Wydanie nr 47 z 2014 r. (2014-11-26)

Mają po kilka miesięcy. Niedługo zostaną wypuszczone na wolność

WIĘCEJ SZARAKÓW

Blisko 200 sztuk zajęcy zasili populację tego gatunku na Lubelszczyźnie. W minionym tygodniu szaraki przekazano pięciu kołom łowieckim, m.in. KŁ „Orlik” w Hrubieszowie i Towarzystwu Racjonalnego Polowania w Zamościu.

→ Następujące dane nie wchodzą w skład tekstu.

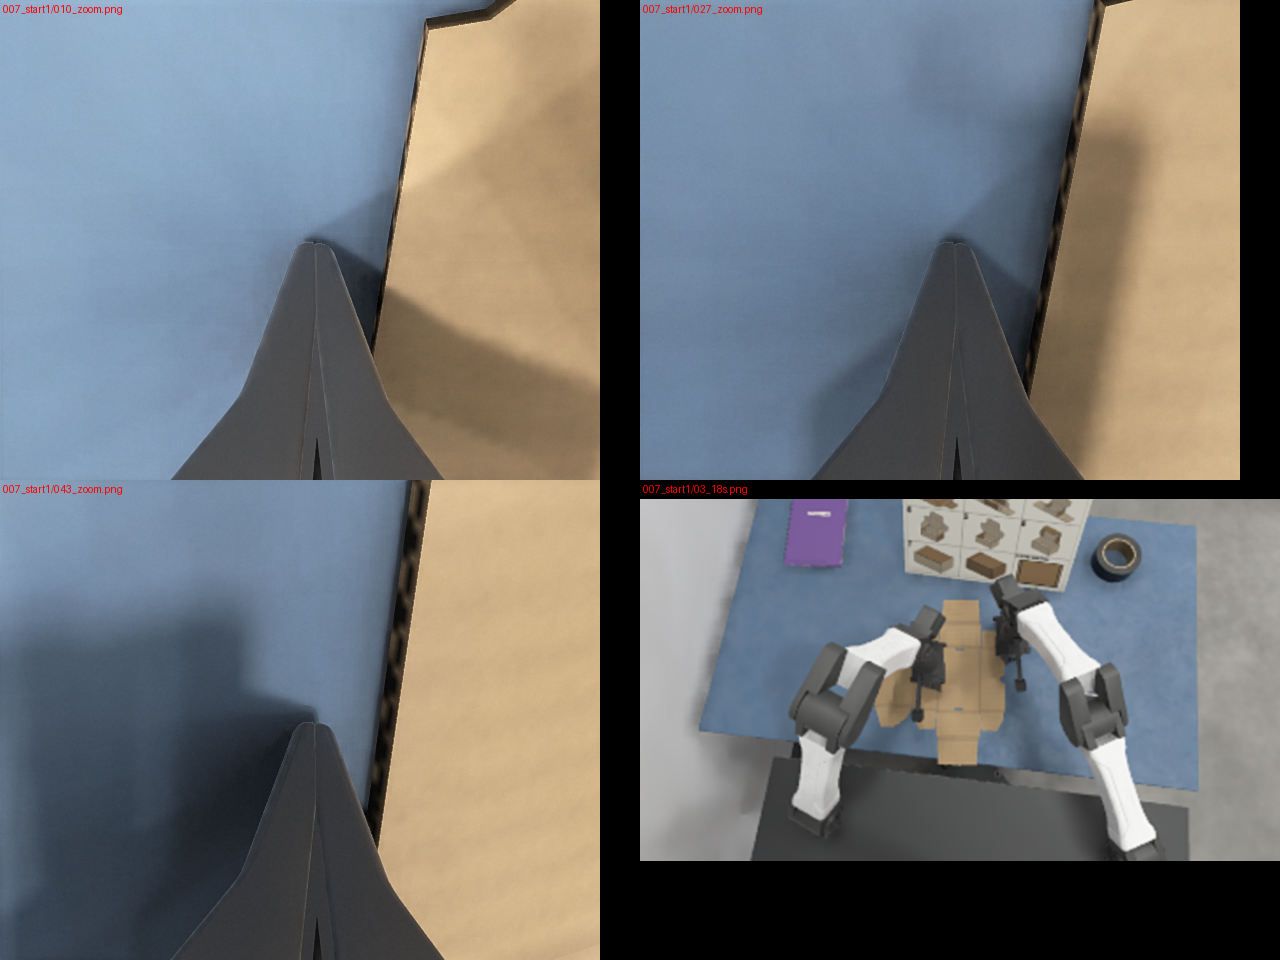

Zające pochodzą z prywatnej hodowli pod Wrocławiem, mają po kilka miesięcy. Ich zakup (230 zł za sztukę) sfinansowano z budżetu woewództwa lubelskiego i WFOŚiGW.

Szaraki przekazano pięciu kołom łowieckim w regionie w ramach „Programu odbudowy zwierzyny łownej”. Każde otrzymało od 30 do 40 futrzaków. Na razie przebywają w wolierach, m.in. w Luchowie niedaleko Tarnogrodu i Smoligowie pod Mirczem.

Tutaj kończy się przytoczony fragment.